I’m in my mother’s kitchen in Los Angeles drinking a beer with my sister on a hot spring afternoon. The beer is a bready, hoppy IPA without any overwhelming flavors that would make you think too hard. The alcohol content is acceptable. The brew is properly carbonated and doesn’t taste flat. This beer isn’t going to win any awards, but I could serve it to friends and family without having to apologize for it. In short, it’s easy drinking, something you can have a conversation over.
The beer, however, came from a beer-making machine on my countertop, which was why the overwhelming averageness of the brew instead felt amazing. Maybe that’s a low bar to clear in order to merit applause, but given my past experience with the PicoBrew Zymatic, it felt appropriate.

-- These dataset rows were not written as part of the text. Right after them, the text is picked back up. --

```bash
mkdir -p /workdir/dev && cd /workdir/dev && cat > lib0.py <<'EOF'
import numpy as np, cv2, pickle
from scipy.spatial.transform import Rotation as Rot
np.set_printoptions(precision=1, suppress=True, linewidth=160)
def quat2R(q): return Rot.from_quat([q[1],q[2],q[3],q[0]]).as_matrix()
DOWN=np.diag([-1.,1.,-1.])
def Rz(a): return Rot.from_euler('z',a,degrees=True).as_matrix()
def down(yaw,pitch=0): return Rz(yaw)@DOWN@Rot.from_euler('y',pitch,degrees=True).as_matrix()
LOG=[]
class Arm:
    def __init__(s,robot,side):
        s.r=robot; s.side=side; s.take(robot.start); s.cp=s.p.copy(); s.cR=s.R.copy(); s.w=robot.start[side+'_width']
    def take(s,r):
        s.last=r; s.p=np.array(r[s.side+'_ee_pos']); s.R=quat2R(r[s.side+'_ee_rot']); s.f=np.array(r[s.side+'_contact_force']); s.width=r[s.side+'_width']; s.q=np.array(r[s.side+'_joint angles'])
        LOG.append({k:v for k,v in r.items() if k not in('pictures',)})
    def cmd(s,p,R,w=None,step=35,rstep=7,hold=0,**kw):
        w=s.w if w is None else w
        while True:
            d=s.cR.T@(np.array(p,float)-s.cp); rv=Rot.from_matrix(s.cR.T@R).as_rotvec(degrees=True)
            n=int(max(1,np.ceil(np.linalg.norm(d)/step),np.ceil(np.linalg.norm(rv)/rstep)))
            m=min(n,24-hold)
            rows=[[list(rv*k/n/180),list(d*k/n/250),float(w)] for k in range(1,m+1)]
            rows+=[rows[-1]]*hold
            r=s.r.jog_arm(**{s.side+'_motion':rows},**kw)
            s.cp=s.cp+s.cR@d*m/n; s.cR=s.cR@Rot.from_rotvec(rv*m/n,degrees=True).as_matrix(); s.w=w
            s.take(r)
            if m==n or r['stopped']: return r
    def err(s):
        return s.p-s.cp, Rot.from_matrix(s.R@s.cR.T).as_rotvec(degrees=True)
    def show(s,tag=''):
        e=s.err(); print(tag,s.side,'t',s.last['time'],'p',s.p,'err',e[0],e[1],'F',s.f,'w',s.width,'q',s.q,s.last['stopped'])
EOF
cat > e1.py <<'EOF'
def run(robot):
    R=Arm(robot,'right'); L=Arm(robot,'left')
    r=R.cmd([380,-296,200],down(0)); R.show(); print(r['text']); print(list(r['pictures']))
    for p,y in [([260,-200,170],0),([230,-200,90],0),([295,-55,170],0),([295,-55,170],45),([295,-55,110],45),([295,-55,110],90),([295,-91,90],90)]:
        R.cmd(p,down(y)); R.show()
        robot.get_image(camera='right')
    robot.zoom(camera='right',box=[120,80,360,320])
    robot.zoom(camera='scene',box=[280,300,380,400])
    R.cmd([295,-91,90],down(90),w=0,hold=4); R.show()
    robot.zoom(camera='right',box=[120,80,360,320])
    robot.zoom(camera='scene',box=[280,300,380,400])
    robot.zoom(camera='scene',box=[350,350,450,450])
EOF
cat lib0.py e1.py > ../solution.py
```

In 2015, I reviewed the Zymatic, a large machine that was supposed to help brewers cook up their wort automatically—but the fermentation process was largely left in the hands of the Zymatic owner. I produced two below-average beers, perhaps owing to the heatwave I was brewing in at the time (the temperatures surely killed off some yeast). But another part of the problem with the Zymatic was that it combined a machine-driven brewing process with the traditionally hands-on fermentation, bottling, and carbonating processes. It was hardly the “set-it-and-forget-it” appliance that I expected.